This Is How The German Elections Will Affect Spain

This is how the German elections will affect Spain

In the same way that it is not the same that the labor reform is designed by Luis de Guindos than Yolanda Díaz, for example, who occupies the German Chancellery and who assumes his chair in the Eurogroup will have direct consequences in the rest of Europe and in Spain. Expansive public spending policies to face the economic crisis of the pandemic – thanks to the fact that Brussels activated the escape clause of the debt and deficit rules – will lead many economies to deficit and debt levels well above of the limits.

From there, how do macroeconomic levels recover? Which way do you take? The one of austerity and cuts as in the previous crisis? Or is there an alternative? What happens, the direction that the European Union takes, will depend very much on the government of the main European economy.

RELATED

If during the previous crisis Angela Merkel refused Eurobonds, bet hard on austerity and her minister Wolfgan Schäuble was relentless with Alexis Tsipras’ Greece in the Eurogroup, the management of the current crisis is being very different. The grand coalition, with Merkel in the Chancellery and the Social Democratic candidate, Olaf Scholz, at the head of Finance, has made recovery funds and joint debt issuance possible.

But what can happen from Sunday? It depends. It depends on how the numbers come out. If the numbers gave for such a grand coalition government, but changing the correlation of forces, perhaps the course would not turn much on the big issues. And that, in any case, may take time: negotiations to form a government coalition are never simple, and even less if they can involve more than two parties. It will take months to find out who will succeed Merkel’s government.

Now, the doubts come with the possible coalitions that are opened, depending on whether the winner, as the polls say, will be the candidate of the SPD or that of the CDU, Armin Laschet, which could mean greater continuity with what has been known so far . Of course, if the pact goes through the FDP, the liberal party, and its leader, Christian Lindner, has a relevant role in economic policy, it will have consequences for Spain. Lindner is in tune with the club of the self-described frugal – the Netherlands, Austria, Denmark, Sweden; that is to say, it shares the ordoliberal faith of budget restraint, austerity and mistrust in the countries of the South.

For now, he has already announced that he does not want the fiscal rules to be modified – which Scholz himself has also praised, by the way – something that other governments are asking for, such as the Spanish, and other German parties, such as the Greens and Die Linke.
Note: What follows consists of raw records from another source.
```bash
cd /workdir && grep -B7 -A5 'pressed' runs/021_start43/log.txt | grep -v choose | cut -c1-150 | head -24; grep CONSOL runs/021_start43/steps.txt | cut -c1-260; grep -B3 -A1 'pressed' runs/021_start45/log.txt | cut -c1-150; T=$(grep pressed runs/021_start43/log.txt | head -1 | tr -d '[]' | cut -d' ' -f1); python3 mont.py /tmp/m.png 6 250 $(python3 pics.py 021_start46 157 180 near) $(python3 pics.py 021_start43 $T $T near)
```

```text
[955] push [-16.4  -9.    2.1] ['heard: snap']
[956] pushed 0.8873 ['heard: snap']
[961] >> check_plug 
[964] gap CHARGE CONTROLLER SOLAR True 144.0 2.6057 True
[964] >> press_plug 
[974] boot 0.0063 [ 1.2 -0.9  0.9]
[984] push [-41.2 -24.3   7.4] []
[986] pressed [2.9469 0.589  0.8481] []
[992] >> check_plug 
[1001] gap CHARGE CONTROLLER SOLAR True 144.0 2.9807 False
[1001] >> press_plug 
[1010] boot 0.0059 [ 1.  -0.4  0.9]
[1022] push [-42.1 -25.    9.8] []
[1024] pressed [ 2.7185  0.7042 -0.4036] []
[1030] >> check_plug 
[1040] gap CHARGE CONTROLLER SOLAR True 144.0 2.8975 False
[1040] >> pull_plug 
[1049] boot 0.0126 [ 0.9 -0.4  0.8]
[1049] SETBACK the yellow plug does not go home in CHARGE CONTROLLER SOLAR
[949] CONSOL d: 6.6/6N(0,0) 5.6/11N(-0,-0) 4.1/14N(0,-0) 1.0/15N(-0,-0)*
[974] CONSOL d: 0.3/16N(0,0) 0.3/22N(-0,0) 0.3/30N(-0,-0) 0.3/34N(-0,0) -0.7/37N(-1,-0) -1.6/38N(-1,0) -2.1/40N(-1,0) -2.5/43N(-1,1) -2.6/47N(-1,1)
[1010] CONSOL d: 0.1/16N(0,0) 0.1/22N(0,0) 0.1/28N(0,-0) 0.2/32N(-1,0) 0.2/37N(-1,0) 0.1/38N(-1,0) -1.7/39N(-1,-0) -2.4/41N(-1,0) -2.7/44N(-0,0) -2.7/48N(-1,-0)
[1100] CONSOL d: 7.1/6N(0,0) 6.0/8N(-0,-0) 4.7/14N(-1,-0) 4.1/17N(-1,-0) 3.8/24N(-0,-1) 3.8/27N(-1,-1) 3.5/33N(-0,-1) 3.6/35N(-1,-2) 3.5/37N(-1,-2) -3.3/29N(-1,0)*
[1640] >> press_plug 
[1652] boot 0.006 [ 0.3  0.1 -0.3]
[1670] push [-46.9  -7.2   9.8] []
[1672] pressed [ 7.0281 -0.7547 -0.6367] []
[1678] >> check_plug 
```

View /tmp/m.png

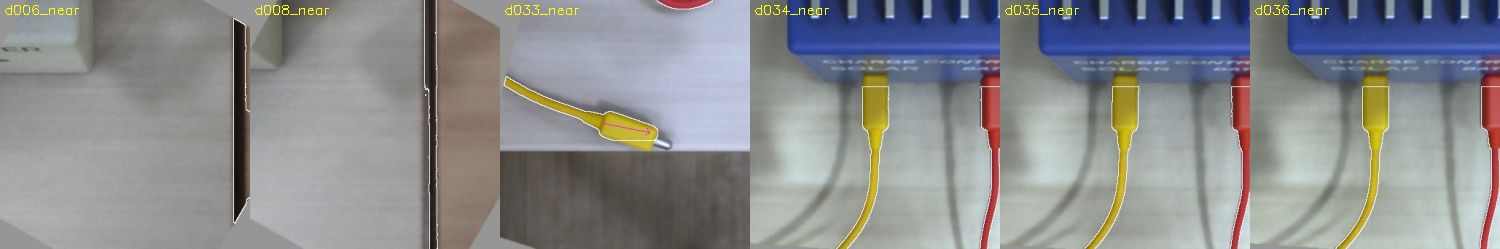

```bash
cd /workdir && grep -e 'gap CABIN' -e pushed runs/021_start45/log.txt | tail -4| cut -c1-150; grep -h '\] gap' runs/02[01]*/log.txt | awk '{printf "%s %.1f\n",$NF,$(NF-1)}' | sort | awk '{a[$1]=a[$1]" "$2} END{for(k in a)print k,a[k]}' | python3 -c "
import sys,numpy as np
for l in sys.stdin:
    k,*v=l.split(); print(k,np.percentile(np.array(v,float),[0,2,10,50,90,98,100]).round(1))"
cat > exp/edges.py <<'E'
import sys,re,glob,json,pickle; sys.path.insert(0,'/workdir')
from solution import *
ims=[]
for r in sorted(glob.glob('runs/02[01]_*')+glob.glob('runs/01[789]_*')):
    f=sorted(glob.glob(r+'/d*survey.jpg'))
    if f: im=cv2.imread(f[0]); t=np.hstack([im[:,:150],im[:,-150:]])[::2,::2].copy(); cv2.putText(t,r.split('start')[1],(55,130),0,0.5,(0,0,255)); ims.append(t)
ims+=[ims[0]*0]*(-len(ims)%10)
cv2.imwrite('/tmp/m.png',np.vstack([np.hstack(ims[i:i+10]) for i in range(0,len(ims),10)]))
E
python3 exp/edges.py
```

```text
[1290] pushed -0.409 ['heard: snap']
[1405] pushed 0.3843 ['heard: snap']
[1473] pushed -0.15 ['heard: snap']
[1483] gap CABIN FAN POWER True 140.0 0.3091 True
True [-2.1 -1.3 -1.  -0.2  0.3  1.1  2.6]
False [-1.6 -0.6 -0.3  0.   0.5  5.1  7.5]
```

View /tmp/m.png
Indeed, if Scholz wins, it will not be the same as he governs with the FDP as there is a red-green government in which Die Linke can also be included, a party to the left of the Social Democracy and that defends the reform of economic governance European “neoliberal”.

In fact, some people from the socialist ranks in Brussels warn about the consequences of a pact with the FDP at the time that the CDU can pass to the opposition, which would be a scenario in which the liberals would have a share of the government and put the brakes on to expansive policies in the EU, while Christian Democrats would find themselves lobbying from outside, both in the German Parliament and in the European institutions.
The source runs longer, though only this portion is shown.